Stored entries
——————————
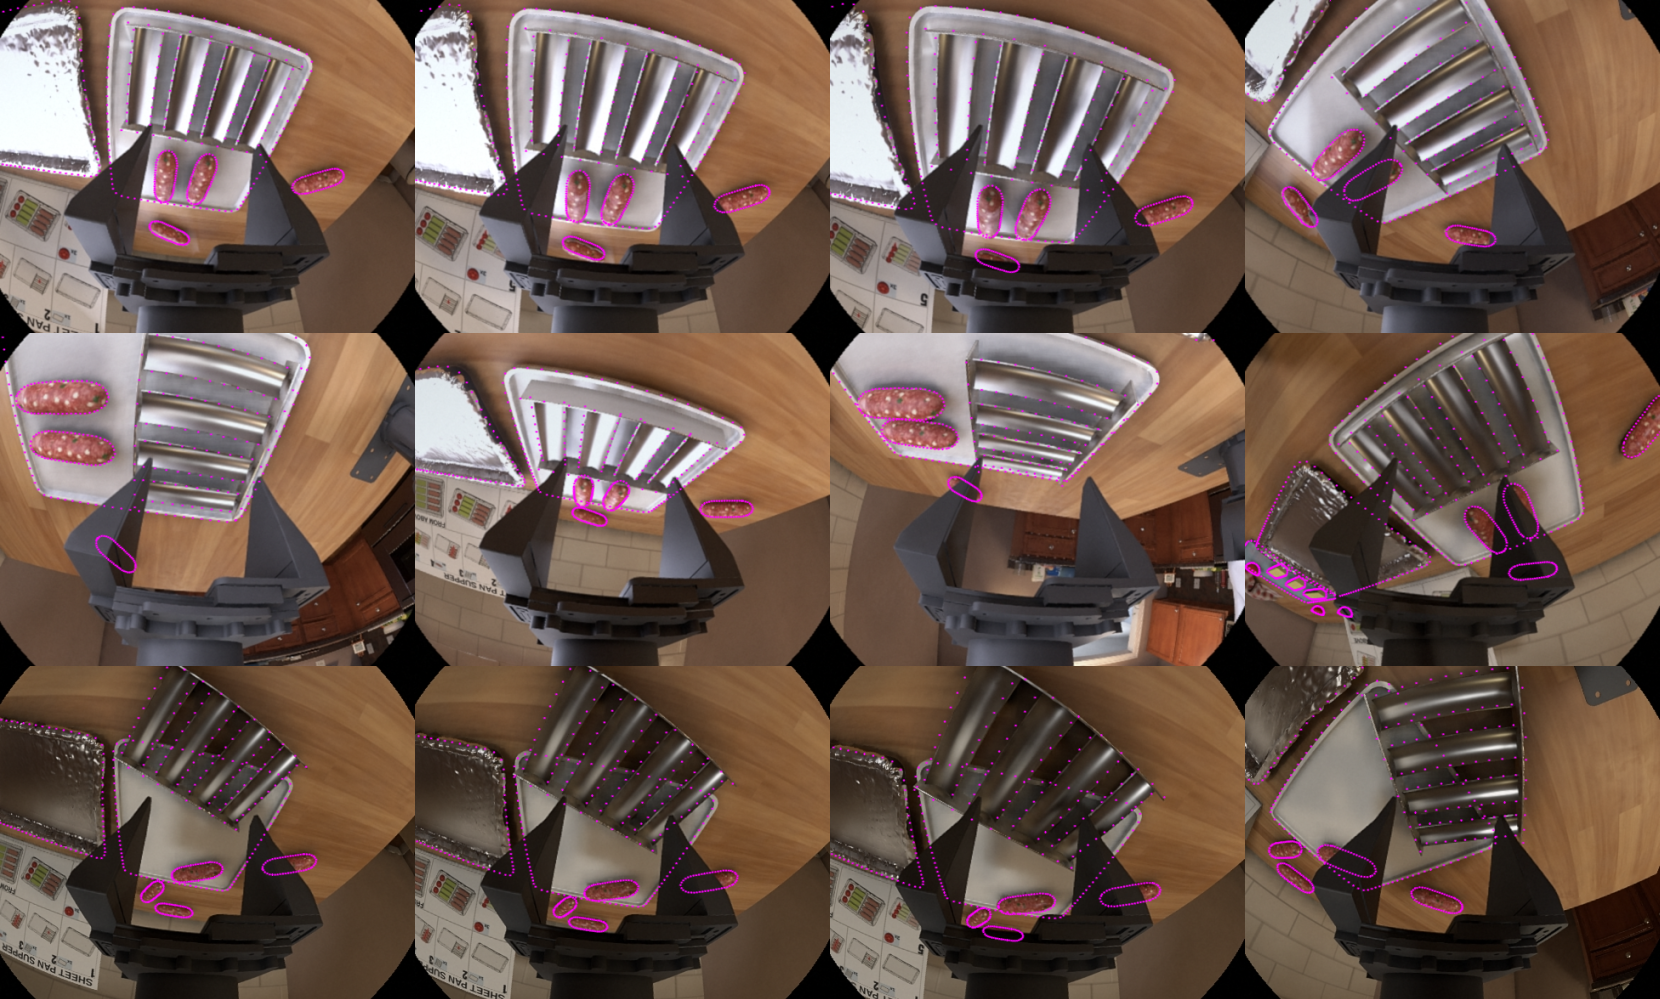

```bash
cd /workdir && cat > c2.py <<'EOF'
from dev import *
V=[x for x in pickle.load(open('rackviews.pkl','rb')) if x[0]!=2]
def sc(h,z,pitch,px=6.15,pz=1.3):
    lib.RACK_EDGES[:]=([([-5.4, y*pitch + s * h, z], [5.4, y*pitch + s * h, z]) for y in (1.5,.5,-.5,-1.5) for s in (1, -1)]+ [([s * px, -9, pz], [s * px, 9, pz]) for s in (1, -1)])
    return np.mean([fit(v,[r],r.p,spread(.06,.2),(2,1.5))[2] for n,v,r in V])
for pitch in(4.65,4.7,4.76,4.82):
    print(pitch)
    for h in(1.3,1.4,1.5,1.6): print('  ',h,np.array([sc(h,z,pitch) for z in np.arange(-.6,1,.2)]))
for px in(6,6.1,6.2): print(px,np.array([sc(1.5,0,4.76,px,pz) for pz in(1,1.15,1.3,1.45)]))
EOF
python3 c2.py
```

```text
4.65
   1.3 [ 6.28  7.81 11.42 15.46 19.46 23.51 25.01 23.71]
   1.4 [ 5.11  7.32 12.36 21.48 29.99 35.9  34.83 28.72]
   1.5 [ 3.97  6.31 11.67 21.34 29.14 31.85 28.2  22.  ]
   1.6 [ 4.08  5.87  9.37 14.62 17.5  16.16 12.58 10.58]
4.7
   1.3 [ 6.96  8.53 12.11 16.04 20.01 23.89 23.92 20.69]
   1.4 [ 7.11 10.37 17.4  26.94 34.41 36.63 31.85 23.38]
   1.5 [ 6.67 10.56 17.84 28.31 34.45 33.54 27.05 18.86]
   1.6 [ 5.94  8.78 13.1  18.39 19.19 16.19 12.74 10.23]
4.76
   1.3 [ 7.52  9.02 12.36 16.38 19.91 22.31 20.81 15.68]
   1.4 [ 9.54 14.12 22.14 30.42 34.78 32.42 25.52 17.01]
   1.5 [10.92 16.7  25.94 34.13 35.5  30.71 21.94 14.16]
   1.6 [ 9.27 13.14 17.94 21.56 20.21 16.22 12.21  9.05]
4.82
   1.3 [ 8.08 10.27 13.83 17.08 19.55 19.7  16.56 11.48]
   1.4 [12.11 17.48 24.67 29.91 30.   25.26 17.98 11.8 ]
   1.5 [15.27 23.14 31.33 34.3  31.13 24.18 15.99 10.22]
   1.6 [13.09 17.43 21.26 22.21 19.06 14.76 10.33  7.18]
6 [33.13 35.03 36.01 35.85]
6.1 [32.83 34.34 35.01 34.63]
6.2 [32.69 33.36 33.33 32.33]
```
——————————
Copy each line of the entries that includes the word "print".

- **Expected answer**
    print(pitch)
    for h in(1.3,1.4,1.5,1.6): print('  ',h,np.array([sc(h,z,pitch) for z in np.arange(-.6,1,.2)]))
for px in(6,6.1,6.2): print(px,np.array([sc(1.5,0,4.76,px,pz) for pz in(1,1.15,1.3,1.45)]))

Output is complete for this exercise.